Le divorce m’a permis de re-choisir en conscience qui mettre au centre de mon chemin de vie, pour mon fils et pour moi. Prenez votre temps car vous ne pourrez pas présenter un nouveau conjoint à vos enfants tous les six mois. ils peuvent se construire avec un divorce, c’est un permis de se désengager et une autorisation à recommencer, ça désidéalise le couple parental inégalable, ce n’est pas forcément mauvais. Mais ensuite, il faut tenir au moins 7 ou 8 ans. Sinon ils sont chamboulés, sans repères. Le lien affectif ne peut être toujours précaire.

Le divorce est une épreuve, un passage, une initiation parfois pour savoir de quoi aussi en soi on doit se séparer.

Et moi je vous dis que votre divorce est peut être le premier jour du reste de votre vie. Je ne vous souhaite pas de divorcer.
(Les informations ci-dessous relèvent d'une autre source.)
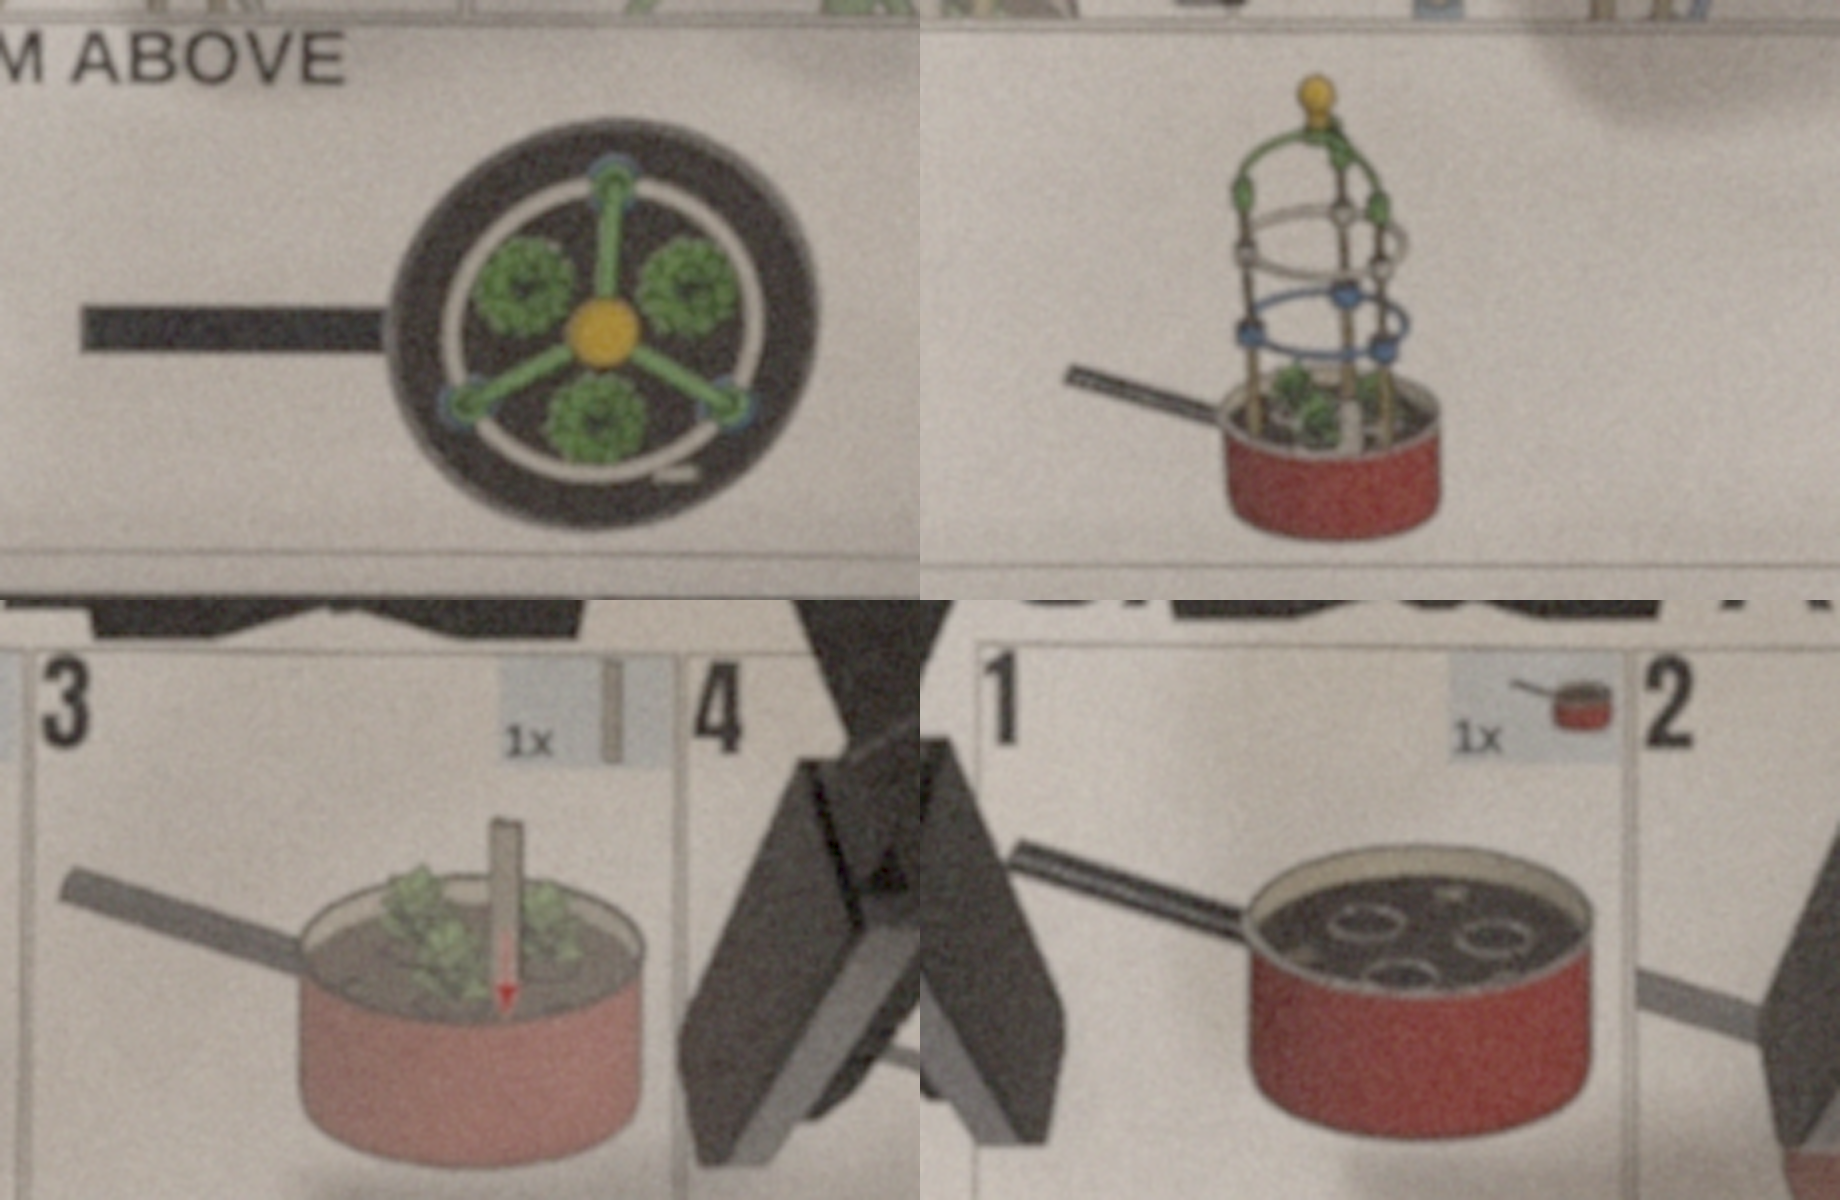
Mais si cela arrive considérez -le comme une naissance. Il faudra faire beaucoup de deuils. Celui de l’orgueil, celui du regard social, celui des illusions, notamment, pas seulement. Utilisez votre colère pour désaimer mais n’allez pas dans la haine. Vous vous faites du mal à vous-mêmes. Comme une naissance est un grand tri pour faire place au nouveau-né. Vous êtes le nouveau-né. Aimez-vous beaucoup pour aimer beaucoup l’autre et lui permettre de vous aimer, sans être gagné par la peur ou la honte, ces émotions qui dirigent les relations et dont on ne parle jamais.